Альвин поднял бокал и выпил за здоровье Ильзы. Она прильнула к нему, подняла на него глаза, их охватило пламя единения, полного согласия, они были единая семья, единый фронт. Анна Фолькман, сидевшая рядом с ними у бара, сказала жениху громко, так, что все слышали:
— Когда наконец и у нас так будет!
Она видела любовное объяснение Альвинов. Ганс Бойман кивнул и наморщил лоб, а госпожа Альвин сказала:
— Все будет в свое время.
Анна поинтересовалась, что делает теперь клиент Альвина, доктор Бенрат, неверный друг, он уже несколько месяцев не дает о себе знать.
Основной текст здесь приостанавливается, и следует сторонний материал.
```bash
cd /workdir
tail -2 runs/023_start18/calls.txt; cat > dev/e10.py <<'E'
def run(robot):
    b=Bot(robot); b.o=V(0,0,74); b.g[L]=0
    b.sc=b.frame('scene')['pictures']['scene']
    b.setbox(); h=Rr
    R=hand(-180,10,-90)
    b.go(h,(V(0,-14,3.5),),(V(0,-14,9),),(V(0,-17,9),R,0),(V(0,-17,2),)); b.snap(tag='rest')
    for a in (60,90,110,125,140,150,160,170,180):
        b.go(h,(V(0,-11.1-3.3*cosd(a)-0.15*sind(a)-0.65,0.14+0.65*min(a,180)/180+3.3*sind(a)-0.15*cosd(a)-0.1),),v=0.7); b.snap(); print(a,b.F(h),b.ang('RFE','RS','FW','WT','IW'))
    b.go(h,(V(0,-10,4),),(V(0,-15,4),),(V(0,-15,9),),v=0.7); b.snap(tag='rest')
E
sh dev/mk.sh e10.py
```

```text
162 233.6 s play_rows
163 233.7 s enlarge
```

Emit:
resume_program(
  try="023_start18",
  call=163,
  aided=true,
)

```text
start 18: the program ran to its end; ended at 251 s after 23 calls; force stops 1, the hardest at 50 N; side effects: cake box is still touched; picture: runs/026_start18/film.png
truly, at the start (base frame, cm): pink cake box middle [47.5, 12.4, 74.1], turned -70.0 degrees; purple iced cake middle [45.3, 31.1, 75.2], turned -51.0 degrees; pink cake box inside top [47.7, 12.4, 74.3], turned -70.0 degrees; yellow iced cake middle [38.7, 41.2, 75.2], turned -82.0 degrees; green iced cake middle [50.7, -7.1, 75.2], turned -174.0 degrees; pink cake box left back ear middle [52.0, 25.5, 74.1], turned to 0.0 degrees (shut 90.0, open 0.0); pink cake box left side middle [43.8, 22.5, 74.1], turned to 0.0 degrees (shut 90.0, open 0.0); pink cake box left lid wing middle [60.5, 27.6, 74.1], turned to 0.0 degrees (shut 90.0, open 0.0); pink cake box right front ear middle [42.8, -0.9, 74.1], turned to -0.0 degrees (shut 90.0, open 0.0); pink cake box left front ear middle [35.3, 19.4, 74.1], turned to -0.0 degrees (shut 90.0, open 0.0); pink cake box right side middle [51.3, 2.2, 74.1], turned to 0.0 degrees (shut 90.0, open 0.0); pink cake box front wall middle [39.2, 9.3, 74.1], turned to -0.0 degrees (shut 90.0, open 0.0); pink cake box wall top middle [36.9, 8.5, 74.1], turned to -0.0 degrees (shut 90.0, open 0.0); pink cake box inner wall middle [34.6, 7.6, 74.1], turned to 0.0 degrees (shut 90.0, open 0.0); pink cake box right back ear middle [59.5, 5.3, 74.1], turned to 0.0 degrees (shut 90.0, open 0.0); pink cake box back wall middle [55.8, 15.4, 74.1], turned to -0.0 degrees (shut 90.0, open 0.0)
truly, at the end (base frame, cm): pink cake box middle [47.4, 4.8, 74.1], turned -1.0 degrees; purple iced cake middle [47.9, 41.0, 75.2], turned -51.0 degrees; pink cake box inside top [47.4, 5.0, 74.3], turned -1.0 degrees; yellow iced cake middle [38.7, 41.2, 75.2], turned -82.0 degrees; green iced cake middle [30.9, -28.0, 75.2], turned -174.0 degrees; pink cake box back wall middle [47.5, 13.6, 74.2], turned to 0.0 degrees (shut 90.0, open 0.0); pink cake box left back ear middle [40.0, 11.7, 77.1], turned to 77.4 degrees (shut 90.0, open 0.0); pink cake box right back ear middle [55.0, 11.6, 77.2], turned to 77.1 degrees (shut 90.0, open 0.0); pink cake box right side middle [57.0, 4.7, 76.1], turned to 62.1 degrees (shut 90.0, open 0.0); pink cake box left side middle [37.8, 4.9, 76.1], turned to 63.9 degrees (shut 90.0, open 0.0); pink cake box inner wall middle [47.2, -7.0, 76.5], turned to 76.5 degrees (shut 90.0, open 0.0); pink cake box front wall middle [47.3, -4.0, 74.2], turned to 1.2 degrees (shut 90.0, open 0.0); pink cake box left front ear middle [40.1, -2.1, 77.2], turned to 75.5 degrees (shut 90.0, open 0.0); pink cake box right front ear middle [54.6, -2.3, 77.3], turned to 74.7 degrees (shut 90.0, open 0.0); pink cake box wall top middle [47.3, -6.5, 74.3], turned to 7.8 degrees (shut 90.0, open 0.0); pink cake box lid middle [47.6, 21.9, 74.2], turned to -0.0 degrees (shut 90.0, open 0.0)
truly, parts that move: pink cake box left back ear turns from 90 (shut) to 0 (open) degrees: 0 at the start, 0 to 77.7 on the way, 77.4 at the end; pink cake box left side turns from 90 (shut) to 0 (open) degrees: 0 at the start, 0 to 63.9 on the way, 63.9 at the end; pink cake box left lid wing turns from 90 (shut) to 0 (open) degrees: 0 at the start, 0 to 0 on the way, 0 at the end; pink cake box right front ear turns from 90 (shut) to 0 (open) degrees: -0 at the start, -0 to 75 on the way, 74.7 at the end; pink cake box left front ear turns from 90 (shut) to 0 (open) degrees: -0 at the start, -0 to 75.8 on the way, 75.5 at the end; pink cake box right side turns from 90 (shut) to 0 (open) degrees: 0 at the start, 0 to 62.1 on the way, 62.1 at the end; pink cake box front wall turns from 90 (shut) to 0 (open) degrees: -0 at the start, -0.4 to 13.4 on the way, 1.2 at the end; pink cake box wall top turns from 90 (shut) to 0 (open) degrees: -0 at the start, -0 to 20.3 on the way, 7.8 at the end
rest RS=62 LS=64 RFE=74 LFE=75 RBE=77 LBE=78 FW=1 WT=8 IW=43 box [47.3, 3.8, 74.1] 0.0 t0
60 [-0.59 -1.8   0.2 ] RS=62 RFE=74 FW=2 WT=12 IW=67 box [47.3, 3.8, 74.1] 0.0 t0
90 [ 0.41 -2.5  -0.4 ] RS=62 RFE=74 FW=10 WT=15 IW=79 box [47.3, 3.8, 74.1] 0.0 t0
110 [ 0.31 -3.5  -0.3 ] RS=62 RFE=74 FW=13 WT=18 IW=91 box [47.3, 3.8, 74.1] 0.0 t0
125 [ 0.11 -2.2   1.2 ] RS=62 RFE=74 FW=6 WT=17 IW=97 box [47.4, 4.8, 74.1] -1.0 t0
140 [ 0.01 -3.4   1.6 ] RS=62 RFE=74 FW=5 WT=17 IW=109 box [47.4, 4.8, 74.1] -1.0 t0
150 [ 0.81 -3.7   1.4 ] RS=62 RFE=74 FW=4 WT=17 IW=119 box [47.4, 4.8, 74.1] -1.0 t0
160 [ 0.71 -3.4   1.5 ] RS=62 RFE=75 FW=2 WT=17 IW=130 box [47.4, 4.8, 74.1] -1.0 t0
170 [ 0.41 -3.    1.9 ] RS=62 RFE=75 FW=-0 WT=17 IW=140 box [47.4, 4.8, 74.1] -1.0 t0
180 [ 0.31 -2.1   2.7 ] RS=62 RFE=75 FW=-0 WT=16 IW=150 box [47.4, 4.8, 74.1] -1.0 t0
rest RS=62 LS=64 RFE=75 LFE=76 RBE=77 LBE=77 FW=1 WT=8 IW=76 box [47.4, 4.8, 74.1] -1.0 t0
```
Альвин ответил, что Бенрат уехал из Парижа в Берлин, но в Филиппсбург не вернется. А госпожа Альвин добавила: вот так получается, если в собственном доме порядка не поддерживаешь. Она всегда считала доктора Бенрата человеком ненадежным, а что он жену обманывал направо и налево, это все знали, н-да, гинеколог, а жена его была такая милая (Альвин помнил, что Ильза совсем иначе говорила о госпоже Бенрат при ее жизни), во всяком случае, Бирга намного превосходила владелицу магазина, которая ведь тоже замешана в эту историю. Тут в бар сквозь толпу протиснулись госпожа Фолькман и госпожа Францке, за ними, углубившись в разговор, следовали Бюсген и Сесиль. Госпожа Фолькман пришла, по всей видимости, затем, чтобы показать госпоже Францке свой заново отделанный бар.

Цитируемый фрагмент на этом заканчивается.